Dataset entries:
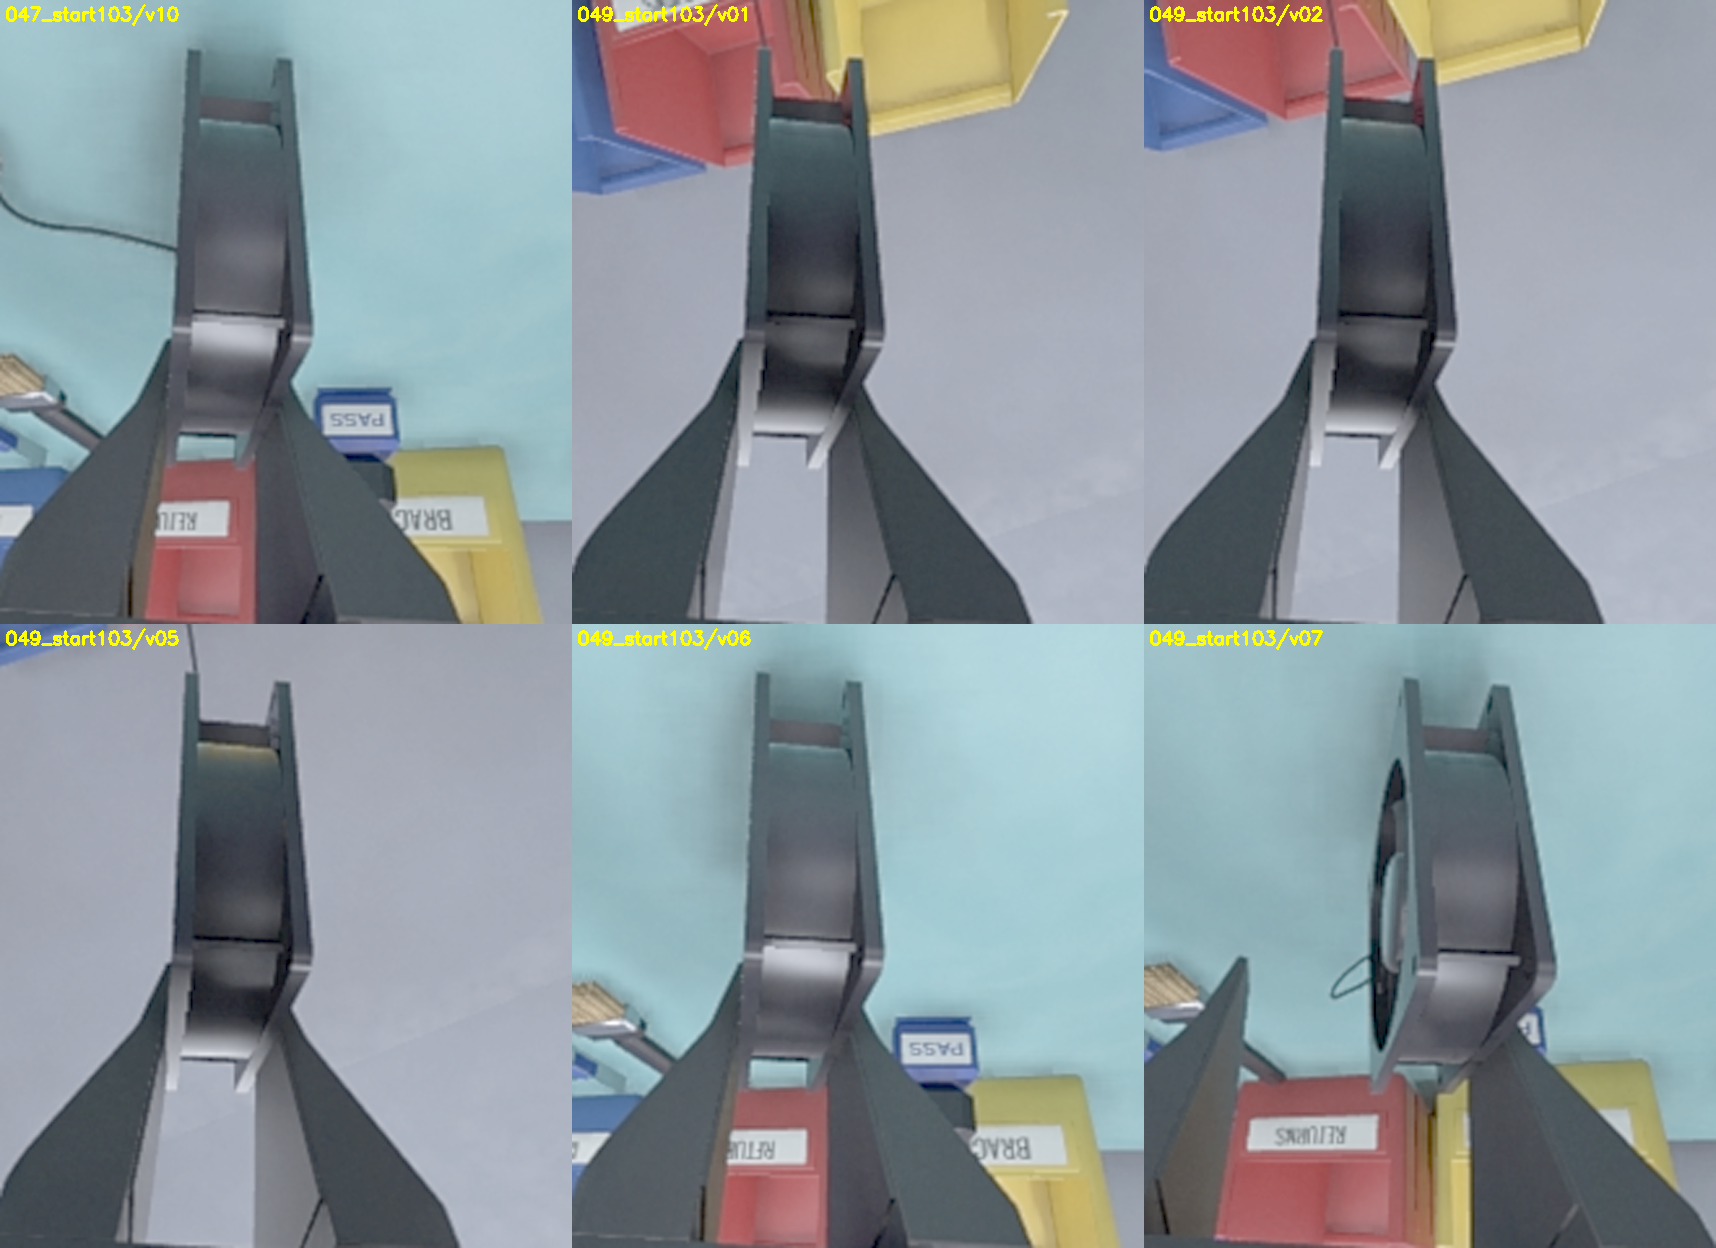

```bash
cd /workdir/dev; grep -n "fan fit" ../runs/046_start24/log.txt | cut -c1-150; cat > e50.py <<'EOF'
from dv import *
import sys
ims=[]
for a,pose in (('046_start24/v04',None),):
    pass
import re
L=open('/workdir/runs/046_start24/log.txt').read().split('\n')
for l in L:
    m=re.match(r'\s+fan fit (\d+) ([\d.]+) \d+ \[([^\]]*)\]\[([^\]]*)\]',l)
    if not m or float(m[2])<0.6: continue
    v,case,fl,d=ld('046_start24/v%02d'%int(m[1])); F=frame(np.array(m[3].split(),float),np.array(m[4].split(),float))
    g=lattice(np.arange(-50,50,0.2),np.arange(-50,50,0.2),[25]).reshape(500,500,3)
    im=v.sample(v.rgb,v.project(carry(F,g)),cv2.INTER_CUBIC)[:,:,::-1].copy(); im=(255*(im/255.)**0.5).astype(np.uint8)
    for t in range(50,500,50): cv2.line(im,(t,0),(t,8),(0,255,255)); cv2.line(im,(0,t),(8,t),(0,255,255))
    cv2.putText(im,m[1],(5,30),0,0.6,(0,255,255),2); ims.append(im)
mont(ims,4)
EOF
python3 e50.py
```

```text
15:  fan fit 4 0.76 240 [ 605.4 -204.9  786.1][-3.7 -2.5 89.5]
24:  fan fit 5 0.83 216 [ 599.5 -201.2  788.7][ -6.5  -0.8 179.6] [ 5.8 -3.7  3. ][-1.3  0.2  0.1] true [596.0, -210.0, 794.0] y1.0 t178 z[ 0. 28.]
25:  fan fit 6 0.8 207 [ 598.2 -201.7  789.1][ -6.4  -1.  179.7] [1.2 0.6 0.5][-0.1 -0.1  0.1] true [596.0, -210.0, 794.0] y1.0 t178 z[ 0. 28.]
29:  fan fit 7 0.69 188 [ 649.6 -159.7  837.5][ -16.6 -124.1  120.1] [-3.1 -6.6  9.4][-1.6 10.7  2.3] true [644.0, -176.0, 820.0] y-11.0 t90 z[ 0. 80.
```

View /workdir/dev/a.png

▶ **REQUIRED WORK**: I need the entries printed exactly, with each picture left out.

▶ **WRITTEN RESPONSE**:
```bash
cd /workdir/dev; grep -n "fan fit" ../runs/046_start24/log.txt | cut -c1-150; cat > e50.py <<'EOF'
from dv import *
import sys
ims=[]
for a,pose in (('046_start24/v04',None),):
    pass
import re
L=open('/workdir/runs/046_start24/log.txt').read().split('\n')
for l in L:
    m=re.match(r'\s+fan fit (\d+) ([\d.]+) \d+ \[([^\]]*)\]\[([^\]]*)\]',l)
    if not m or float(m[2])<0.6: continue
    v,case,fl,d=ld('046_start24/v%02d'%int(m[1])); F=frame(np.array(m[3].split(),float),np.array(m[4].split(),float))
    g=lattice(np.arange(-50,50,0.2),np.arange(-50,50,0.2),[25]).reshape(500,500,3)
    im=v.sample(v.rgb,v.project(carry(F,g)),cv2.INTER_CUBIC)[:,:,::-1].copy(); im=(255*(im/255.)**0.5).astype(np.uint8)
    for t in range(50,500,50): cv2.line(im,(t,0),(t,8),(0,255,255)); cv2.line(im,(0,t),(8,t),(0,255,255))
    cv2.putText(im,m[1],(5,30),0,0.6,(0,255,255),2); ims.append(im)
mont(ims,4)
EOF
python3 e50.py
```

```text
15:  fan fit 4 0.76 240 [ 605.4 -204.9  786.1][-3.7 -2.5 89.5]
24:  fan fit 5 0.83 216 [ 599.5 -201.2  788.7][ -6.5  -0.8 179.6] [ 5.8 -3.7  3. ][-1.3  0.2  0.1] true [596.0, -210.0, 794.0] y1.0 t178 z[ 0. 28.]
25:  fan fit 6 0.8 207 [ 598.2 -201.7  789.1][ -6.4  -1.  179.7] [1.2 0.6 0.5][-0.1 -0.1  0.1] true [596.0, -210.0, 794.0] y1.0 t178 z[ 0. 28.]
29:  fan fit 7 0.69 188 [ 649.6 -159.7  837.5][ -16.6 -124.1  120.1] [-3.1 -6.6  9.4][-1.6 10.7  2.3] true [644.0, -176.0, 820.0] y-11.0 t90 z[ 0. 80.
```

View /workdir/dev/a.png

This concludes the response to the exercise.